Editor’s Note: Maine Bound is a column featuring new books that are written by Maine authors or set in the Pine Tree State.
BY DALE McGARRIGLE
OF THE NEWS STAFF
THE MEPHISTO CLUB, by Tess Gerritsen, Ballantine Books, New York, 2006, hardcover, 355 pages, $25.95.
The best-selling Camden author continues her study of what evil truly is in her chilling 10th suspense novel.
As in past novels, at the center of “The Mephisto Club” are Boston Medical Examiner Maura Isles and Detective Jane Rizzoli. As the novel begins, they find themselves at a grisly murder scene, complete with ancient satanic symbols.
The duo soon finds themselves with the unwanted assistance of a secretive group called the Mephisto Club, a group of scholars who believe that Satan and his minions live among the general public. Catholic Rizzoli scoffs at their ideas, but Isles, whose birth mother is a killer, isn’t quite so sure.
Gerritsen takes readers around the globe, from Boston to upstate New York to Italy and the Mediterranean. An agnostic who majored in anthropology in college, she uses her knowledge of myths and folklore to create a thought-provoking look at where evil comes from.
Her works are not just whodunits, but why-dunits as well. Gerritsen urges readers to look inside the human soul, and “The Mephisto Club” will cause them to do just that.
BY DANA WILDE
OF THE NEWS STAFF
THE STARK REALITIES THAT SURROUND TEXAS, by Troy Casa; Wordrunner Chapbooks, Petaluma, Calif., 2005; 18 pages, saddle-stitched, no price given.

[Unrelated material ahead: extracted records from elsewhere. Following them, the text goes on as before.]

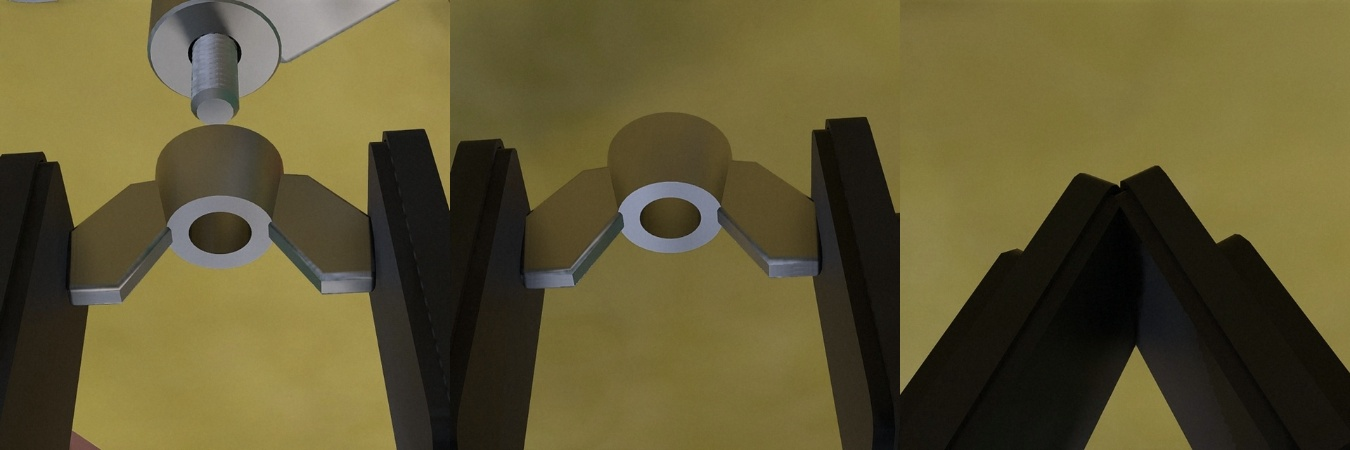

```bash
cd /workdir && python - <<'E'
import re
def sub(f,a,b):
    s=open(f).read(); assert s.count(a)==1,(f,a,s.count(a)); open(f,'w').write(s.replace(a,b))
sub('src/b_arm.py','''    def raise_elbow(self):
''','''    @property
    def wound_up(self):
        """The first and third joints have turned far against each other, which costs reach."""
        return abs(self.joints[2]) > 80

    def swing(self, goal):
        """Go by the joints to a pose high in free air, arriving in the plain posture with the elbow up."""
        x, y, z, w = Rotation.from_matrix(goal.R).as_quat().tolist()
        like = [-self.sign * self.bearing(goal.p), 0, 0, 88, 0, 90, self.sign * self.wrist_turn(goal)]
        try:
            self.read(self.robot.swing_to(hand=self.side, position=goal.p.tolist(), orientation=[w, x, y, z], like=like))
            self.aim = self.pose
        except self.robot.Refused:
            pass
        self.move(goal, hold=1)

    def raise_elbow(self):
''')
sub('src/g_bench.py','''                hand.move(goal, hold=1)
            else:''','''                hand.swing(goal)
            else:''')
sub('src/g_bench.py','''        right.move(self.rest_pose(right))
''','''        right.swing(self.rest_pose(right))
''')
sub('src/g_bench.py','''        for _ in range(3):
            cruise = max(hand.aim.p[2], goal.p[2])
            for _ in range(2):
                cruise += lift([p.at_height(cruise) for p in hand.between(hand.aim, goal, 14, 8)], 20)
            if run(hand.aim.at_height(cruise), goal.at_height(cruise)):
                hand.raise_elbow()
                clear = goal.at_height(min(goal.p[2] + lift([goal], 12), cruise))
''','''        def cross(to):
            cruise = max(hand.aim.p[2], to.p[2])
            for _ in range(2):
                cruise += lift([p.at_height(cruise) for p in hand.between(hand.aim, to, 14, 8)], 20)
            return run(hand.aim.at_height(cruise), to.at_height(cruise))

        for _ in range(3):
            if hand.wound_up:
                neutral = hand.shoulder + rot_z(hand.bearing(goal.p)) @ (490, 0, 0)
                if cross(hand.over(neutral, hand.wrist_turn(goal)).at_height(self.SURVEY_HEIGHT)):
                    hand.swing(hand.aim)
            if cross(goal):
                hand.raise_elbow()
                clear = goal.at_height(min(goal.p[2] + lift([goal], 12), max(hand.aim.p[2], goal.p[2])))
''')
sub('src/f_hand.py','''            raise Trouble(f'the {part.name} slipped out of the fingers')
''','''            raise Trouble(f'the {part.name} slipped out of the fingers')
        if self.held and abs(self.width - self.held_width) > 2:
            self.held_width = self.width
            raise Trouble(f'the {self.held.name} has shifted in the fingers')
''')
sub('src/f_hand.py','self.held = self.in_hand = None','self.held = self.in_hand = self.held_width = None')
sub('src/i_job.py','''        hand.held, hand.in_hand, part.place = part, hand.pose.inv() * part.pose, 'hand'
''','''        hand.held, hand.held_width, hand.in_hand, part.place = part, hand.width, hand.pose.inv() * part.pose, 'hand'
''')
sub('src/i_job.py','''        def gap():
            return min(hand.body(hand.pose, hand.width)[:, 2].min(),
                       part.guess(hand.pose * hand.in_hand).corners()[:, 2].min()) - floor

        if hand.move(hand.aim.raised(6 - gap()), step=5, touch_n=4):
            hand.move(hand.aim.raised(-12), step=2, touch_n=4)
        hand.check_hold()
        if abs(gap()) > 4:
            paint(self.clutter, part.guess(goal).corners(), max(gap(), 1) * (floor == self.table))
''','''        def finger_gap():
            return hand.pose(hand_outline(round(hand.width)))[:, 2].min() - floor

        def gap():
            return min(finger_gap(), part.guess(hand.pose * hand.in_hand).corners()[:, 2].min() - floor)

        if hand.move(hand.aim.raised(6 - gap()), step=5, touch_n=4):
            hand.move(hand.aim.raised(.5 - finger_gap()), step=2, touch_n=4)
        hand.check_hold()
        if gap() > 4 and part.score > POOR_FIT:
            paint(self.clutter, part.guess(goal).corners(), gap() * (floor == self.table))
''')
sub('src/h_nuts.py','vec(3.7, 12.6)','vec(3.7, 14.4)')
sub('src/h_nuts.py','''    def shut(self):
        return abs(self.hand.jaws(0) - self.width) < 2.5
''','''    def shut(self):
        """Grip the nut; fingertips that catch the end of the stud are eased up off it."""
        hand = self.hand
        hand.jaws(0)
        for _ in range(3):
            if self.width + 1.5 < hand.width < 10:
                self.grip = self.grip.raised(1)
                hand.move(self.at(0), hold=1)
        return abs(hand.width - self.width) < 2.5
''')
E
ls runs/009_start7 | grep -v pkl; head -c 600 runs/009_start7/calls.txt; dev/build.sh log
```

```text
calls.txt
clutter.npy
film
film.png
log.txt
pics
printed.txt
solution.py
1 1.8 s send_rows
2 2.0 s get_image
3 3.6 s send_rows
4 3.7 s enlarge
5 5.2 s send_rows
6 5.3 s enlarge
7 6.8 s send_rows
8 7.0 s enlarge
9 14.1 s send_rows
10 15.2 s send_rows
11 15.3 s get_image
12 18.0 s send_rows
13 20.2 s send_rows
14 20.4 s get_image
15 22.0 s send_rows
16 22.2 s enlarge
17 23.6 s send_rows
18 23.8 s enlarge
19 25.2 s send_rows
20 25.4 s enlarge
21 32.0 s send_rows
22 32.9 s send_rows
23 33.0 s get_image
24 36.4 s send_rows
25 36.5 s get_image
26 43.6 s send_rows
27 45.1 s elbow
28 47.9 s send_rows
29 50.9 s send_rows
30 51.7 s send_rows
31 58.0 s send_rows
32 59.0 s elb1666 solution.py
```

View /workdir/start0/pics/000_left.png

Troy Casa has been an enthusiastic champion for the Greater Bangor poetry scene in recent years, organizing time and space at Borders Books for local pro-am poetry readings and hosting the occasional celebrity, such as Gerald Stern. His own works, offered in his chapbook “the stark realities that surround Texas,” are tuned to some of the major preoccupations of post-Vietnam American verse.
Many of these poems concern deeply personal emotions, speaking to and of a son, Keats, and reflecting on the fear, anxiety, pain and hope for joy that go with intimate personal relationships. At the same time, the feelings are mainly suggested rather than evoked. Characteristic of our time, the terse, ratiocinative language tends to conceal or at least muffle the emotions and the contexts that surround them.
“One Good Roll of the Die” begins:
I just wanted to tell her
that I’ve made all my mistakes twice
and none that could kill me
and then goes on to mention a buried gun, a beagle, and falling from a churchtop in Reno, images suggesting a narrative that’s hard to fill in, as there are too few words even to guess who “her” is. What emotional or rational place we are intended to occupy is uncertain, though both modes of experience seem diligently at work in the poet.
In “On Reading Mrs. Old’s ‘Father,'” Casa has the good sense to call out the facades on which Sharon Olds built a whole po-biz career in the 1970s and ’80s, but the poem’s allusions are so compressed that much of what’s absent remains, in the end, absent.
These poems are elusively allusive, hinting at experiences and emotions deeply felt but not really disclosed. Proponents of the notion that poetry is essentially an exercise in the writer’s own, personal self-expression, are likely to be well-satisfied by “the stark realities that surround Texas.” For readers with other ideas, more links than hints seem needed, but Casa’s control of clipped rhythms and sharp imagery may promise larger possibilities.